Condotta dall’uomo forte della Cirenaica, il generale Khalifa Haftar che ha iniziato a strangolare l’industria petrolifera e quindi il governo di Tripoli. E la Francia che blocca una condanna dell’Europa e degli Usa del blocco dei terminal deciso da Haftar.  Secondo fonti del Governo di accordo nazionale, guidato da Fayez la-Sarraj,  la Francia sta bloccando una dichiarazione di condanna di Stati Uniti, Gran Bretagna, Germania e Italia contro il blocco delle installazioni del petrolio deciso da Haftar alla vigilia del vertice di Berlino. “Questo è un atto di guerra gravissimo, di cui i governi europei capiscono perfettamente le conseguenze per il nostro paese”, dice una fonte importante del Governo di  Tripoli. “Ma ancora una volta la Francia blocca ogni condanna per sostenere il suo alleato Khalifa Haftar. Mentre è partito un assedio economico per strangolare la nostra popolazione”. La Francia “sta bloccando l’emissione di una dichiarazione congiunta dei Paesi occidentali” per condannare la “chiusura di porti e campi petroliferi” imposta dal generale Kahlifa Haftar e per chiedere “di riaprirli immediatamente”.
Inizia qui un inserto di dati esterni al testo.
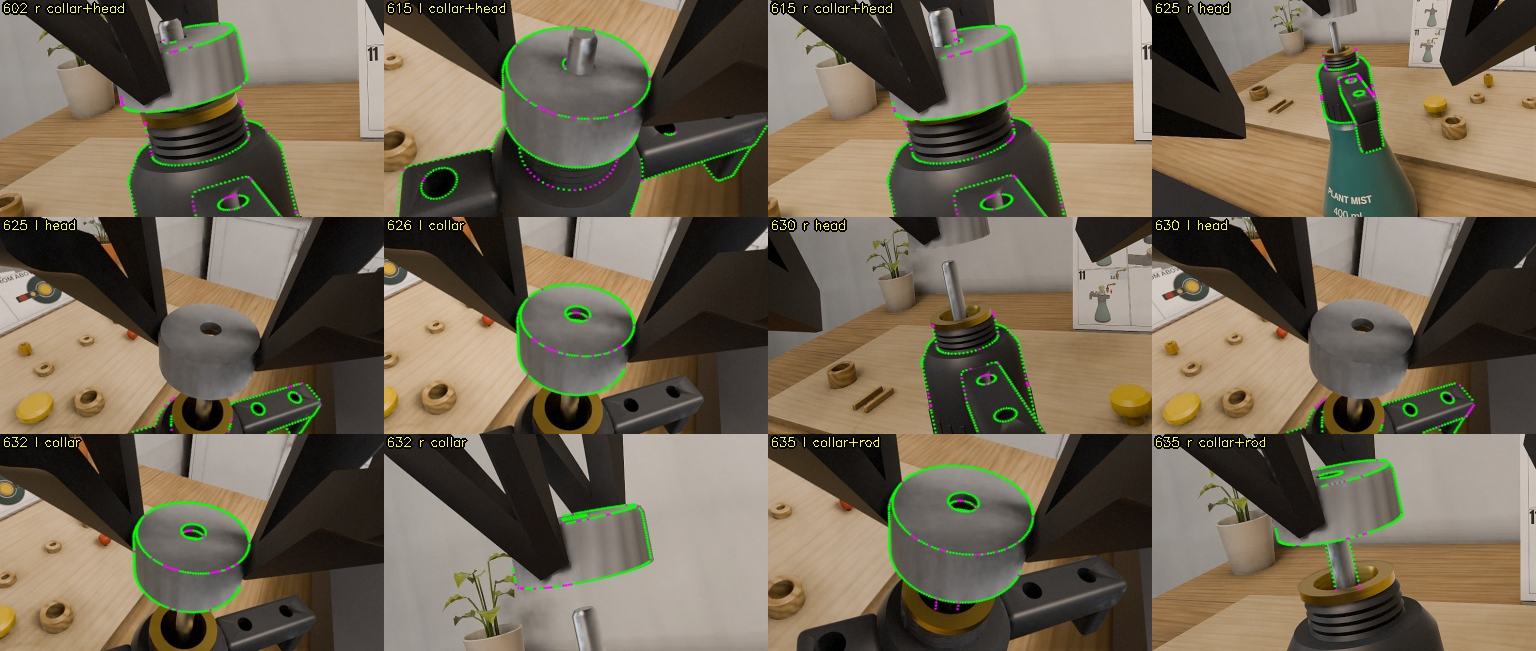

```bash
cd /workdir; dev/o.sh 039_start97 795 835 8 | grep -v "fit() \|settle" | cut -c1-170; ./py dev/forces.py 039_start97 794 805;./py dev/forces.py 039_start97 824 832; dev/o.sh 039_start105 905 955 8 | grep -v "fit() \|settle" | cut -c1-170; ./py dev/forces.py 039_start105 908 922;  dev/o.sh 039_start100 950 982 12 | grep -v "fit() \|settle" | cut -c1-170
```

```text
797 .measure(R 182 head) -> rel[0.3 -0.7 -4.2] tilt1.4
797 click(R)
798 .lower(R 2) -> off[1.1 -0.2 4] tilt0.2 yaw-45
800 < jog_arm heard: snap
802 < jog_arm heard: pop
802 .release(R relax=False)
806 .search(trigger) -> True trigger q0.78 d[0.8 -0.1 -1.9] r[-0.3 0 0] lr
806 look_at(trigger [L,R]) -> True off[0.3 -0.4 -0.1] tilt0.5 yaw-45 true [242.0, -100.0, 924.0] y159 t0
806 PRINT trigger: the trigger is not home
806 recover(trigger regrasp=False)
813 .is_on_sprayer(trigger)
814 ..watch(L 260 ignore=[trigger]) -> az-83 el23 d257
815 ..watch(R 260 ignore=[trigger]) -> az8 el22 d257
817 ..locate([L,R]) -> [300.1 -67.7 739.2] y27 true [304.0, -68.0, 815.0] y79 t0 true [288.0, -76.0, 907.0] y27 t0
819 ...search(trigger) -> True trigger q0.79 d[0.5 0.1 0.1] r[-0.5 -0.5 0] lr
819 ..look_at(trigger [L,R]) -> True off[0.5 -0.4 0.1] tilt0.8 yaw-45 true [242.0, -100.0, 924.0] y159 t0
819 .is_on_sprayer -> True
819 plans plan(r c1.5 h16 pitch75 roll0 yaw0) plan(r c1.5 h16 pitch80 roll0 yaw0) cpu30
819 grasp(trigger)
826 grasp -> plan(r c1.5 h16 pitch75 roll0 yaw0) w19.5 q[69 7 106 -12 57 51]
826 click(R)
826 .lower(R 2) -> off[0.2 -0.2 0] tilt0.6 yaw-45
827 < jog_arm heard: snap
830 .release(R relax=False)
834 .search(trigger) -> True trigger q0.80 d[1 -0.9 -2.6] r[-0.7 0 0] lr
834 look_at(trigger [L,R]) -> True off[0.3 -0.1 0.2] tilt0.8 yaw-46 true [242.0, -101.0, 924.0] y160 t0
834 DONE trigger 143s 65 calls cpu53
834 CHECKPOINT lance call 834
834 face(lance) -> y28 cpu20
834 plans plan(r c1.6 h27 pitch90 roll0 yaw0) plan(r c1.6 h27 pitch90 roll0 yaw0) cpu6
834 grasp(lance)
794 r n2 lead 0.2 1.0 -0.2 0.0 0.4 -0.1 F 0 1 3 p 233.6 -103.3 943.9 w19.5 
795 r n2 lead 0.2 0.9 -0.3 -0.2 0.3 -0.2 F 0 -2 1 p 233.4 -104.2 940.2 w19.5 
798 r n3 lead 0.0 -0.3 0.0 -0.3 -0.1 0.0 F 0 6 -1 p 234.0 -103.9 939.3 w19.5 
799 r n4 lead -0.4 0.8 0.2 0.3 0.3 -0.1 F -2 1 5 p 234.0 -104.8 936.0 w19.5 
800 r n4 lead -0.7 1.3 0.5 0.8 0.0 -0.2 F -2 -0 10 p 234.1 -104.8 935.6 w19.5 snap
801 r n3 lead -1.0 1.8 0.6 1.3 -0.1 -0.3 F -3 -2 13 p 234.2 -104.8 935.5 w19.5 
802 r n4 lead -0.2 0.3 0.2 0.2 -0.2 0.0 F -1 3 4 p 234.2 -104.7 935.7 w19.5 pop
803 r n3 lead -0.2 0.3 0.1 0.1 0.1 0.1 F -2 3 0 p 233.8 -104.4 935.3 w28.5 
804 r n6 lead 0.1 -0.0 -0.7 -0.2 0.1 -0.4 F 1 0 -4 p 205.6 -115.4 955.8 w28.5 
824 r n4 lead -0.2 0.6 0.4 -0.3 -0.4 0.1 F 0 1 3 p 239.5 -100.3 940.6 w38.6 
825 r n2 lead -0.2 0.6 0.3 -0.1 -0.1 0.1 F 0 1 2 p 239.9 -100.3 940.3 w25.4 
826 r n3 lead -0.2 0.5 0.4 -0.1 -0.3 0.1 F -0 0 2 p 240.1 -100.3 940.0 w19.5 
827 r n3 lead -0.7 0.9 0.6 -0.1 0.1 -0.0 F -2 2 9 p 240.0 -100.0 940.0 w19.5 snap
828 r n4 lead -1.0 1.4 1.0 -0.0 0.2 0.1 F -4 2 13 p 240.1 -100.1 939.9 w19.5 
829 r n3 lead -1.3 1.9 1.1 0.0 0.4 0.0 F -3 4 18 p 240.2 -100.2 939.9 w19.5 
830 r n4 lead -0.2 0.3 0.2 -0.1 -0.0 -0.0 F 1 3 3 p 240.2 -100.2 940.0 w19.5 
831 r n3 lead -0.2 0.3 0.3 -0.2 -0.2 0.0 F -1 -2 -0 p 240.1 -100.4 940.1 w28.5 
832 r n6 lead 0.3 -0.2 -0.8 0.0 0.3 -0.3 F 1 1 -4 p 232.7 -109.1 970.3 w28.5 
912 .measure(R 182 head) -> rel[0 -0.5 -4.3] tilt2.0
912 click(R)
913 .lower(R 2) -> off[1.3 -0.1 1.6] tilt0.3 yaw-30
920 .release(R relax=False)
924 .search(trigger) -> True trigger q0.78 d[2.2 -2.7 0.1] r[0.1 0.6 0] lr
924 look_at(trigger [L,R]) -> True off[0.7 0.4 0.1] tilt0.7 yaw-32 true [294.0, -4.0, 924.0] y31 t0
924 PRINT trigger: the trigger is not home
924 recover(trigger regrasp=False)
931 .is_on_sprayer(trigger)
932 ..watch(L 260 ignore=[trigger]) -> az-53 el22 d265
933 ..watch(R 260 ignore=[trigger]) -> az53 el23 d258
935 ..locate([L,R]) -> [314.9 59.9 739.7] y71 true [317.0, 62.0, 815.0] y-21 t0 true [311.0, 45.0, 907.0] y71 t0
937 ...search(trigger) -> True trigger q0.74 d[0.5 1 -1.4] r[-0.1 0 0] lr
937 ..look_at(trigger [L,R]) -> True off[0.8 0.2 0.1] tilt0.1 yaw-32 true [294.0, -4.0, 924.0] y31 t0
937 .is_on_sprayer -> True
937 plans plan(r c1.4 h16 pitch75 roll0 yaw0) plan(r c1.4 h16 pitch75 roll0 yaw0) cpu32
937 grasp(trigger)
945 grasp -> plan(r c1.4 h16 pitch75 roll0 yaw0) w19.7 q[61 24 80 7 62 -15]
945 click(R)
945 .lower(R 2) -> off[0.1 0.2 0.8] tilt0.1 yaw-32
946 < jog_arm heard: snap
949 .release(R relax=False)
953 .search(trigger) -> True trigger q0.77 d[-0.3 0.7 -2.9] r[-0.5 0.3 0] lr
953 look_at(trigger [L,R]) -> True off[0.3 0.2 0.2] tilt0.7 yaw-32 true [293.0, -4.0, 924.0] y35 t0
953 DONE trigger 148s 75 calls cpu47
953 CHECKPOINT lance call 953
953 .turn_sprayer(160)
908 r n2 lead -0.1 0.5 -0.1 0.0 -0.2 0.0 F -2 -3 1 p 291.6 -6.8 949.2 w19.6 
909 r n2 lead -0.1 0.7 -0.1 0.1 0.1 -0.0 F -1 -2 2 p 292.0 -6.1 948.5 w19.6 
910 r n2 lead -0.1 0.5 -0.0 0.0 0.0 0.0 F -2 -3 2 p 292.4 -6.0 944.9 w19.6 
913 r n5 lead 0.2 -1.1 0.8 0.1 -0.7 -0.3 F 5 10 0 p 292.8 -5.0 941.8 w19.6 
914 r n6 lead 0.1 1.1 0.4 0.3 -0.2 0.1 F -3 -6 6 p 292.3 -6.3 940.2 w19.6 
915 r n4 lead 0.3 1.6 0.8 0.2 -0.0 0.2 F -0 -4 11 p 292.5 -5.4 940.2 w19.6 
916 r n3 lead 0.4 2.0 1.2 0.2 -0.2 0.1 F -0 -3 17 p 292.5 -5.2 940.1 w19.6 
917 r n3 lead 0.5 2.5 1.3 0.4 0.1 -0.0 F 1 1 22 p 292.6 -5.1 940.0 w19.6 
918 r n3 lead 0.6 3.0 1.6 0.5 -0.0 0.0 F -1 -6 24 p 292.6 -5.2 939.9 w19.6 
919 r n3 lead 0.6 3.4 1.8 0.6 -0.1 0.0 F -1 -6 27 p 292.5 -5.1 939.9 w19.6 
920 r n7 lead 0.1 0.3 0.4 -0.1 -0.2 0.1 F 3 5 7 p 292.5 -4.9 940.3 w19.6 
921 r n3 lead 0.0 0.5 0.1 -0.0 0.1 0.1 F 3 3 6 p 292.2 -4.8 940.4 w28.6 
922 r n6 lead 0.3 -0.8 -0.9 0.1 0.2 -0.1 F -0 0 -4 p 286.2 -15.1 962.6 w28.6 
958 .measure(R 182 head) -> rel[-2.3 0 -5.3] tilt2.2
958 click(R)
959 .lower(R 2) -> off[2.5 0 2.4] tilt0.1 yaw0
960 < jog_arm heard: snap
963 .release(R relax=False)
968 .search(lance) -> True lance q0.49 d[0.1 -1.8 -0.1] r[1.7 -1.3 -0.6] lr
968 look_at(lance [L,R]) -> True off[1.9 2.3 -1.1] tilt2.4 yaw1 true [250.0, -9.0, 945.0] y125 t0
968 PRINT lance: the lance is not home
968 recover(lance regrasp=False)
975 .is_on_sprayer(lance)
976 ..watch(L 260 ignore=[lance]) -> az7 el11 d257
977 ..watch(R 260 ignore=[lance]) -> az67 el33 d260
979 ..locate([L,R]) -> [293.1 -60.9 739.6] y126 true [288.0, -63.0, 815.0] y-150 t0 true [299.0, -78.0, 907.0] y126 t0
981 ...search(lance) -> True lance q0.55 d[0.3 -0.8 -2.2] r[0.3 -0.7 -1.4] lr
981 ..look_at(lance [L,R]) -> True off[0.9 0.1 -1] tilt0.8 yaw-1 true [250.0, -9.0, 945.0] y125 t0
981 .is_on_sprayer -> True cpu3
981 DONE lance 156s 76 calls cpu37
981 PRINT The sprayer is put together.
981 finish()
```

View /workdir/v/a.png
La segnalazione arriva da Ashraf Shah, un esponente di spicco vicino all’esecutivo del premier Fayez al-Sarraj. “I Paesi emetteranno quindi dichiarazioni individuali sulla loro posizione”, ha aggiunto su Twitter. La prima delle quali è made in Usa.  “Le operazioni petrolifere in Libia “devono riprendere immediatamente”. Lo afferma l’ambasciata americana.

I pozzi della discordia

Prima, durante, e dopo la Conferenza di Berlino, Haftar non ha allentato la morsa sulla produzione e l’esportazione del petrolio libico, una forte arma negoziale nelle sue mani per far sentire il proprio peso. Dopo avere bloccato alla vigilia della conferenza i terminal petroliferi della Sirte, nel giorno del summit le sue forze hanno fatto interrompere la produzione del più grande campo petrolifero libico, quello di Sharara, e di quello di El Feel, gestito da Eni. Una milizia vicina ad Haftar ha bloccato l’oleodotto che trasporta il greggio dal giacimento alla raffineria di Zawiya, sulla costa del Mediterraneo. Sia i pozzi che la raffineria sono gestiti dalla “MOG”, Mellitah Oil & Gas, la società in joint venture fra Noc e l’italiana Eni. Quindi di fatto sono stati bloccati i pozzi dell’Eni. “È probabile – rimarca Sissi Bellomo sul Sole24Ore- he molti dei clienti lasciati a secco siano italiani. L’anno scorso il 12,1% delle nostre importazioni di greggio sono arrivate proprio dalla Libia, secondo l’Unione petrolifera (dati riferiti a gennaio-novembre 2019), volumi ancora importanti, benché ridotti rispetto a un tempo: durante il regime di Gheddafi, caduto nel 2011, Tripoli era responsabile di quasi un terzo delle nostre forniture”.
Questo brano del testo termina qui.